Sai de Baixo - Format

Format

The show was shot before a live audience, but instead of using a studio scenario, the producers decided to use a theatre in São Paulo, the Procópio Ferreira Theater. The program was shot there every Tuesday afternoon, but the theater was still receiving regular plays and spectacles, and the set had to be disassembled at the end of every shooting and then reassembled the following week, for the next shooting. The people involved in the show called it "the marathon of continuity", since every item of the family's apartment had to be in exactly the same place that it was in the previous episodes.

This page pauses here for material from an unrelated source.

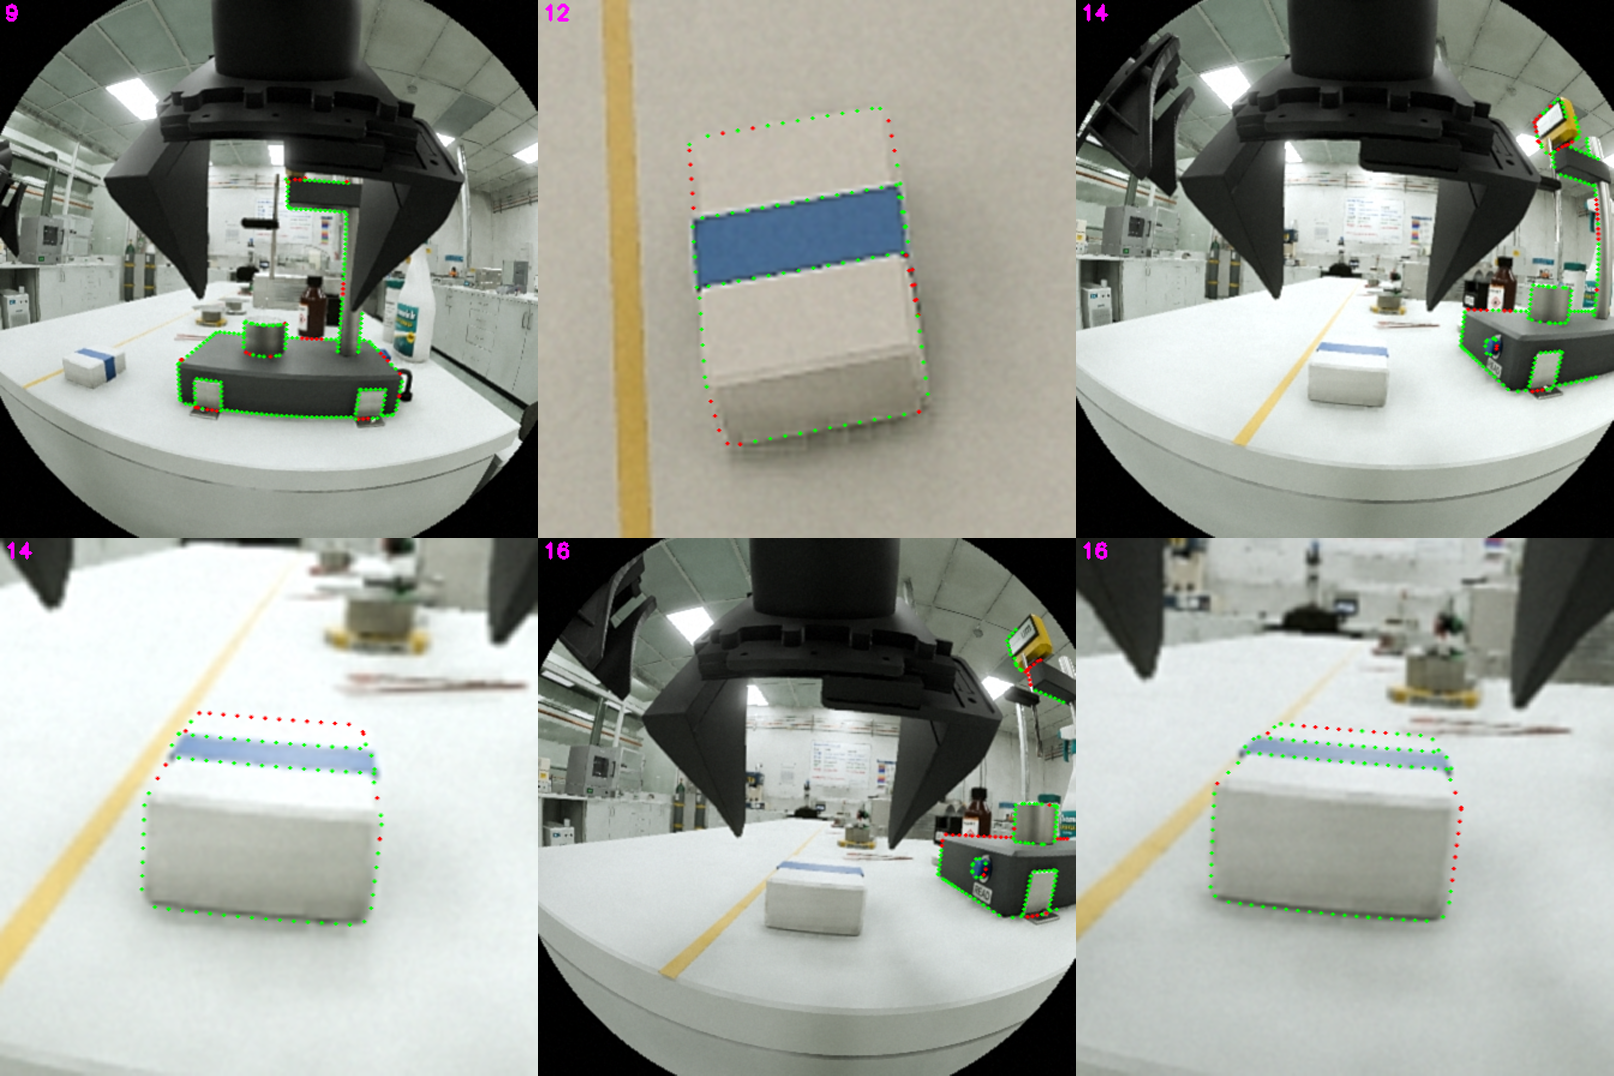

The show was never shot on location, and it had only one set: the living room of an apartment in São Paulo, in the neighborhood called Largo do Arouche. From the living room, the characters could exit through various doors or passages, supposedly leading to the building's hallway, a bathroom, the kitchen, a bedroom (Cassandra's), and an imaginary vestibule (never seen) with access to two other bedrooms (Vavá's and Caco's and Magda's), but there were no sets for those places, and all the action took place in the living room alone. The producers attempted to inject new life on the show by changing this set once. In 2000, eight episodes were shot that took place in a fictional family-owned cafe, the "Arouche's Place", but the change was not well received by the audiences, and poor ratings forced the return of the apartment set. This was done in such a hurry that one of the episodes that took place in the Cafe was dropped and left unaired. Upon the return to the apartment, the writers decided that the Cafe had exploded in unclear circumstances, probably as part of an insurance fraud scheme.

The atmosphere of the show was very different from the usual U.S. sitcoms in the sense that it was extremely informal. The actors often acknowledged the presence of the audience, sometimes even interacting with them. It was also relatively common for the actors to stall a scene because they were having difficulties remembering their lines or because they started laughing with the situations being portrayed. Only the longer, or more "complicated" mistakes were edited off the show, but most of the little things (as above described) were left in. So even though the show was taped, it had a "live feel" to it. For the second half of the show's run, the mistakes that had been edited out started being shown in a special feature that followed the end of each episode (curse words were beeped out).

Only one episode of the show was actually broadcast live: it was the premiere of the third season, in 1998. Since there would be no way to edit out mistakes and exaggerations, the actors were asked to keep improvisation to a minimum, and avoid at all costs curse words. It was treated as a gala event by the network, who invited a VIP audience to it. The story of the episode was created so that the actors could be dressed up during the performance (the characters were to attend a formal event). At the beginning of each segment, the network had reporters interview cast members and VIP guests at a red-carpet-like area in the theater.

In a further acknowledgment of its surroundings, every episode of the program ended with curtains down, just like a play. Then, the curtains would rise again and the cast would return to center stage and accept a standing ovation from the audience (as it would be done in a play). All that was kept in the taped episodes.

The show had many Brazilian special guests appear, such as actors Danielle Winits, José Wilker and Dercy Gonçalves, singers Rita Lee and Elba Ramalho and entertainer Angélica, among others.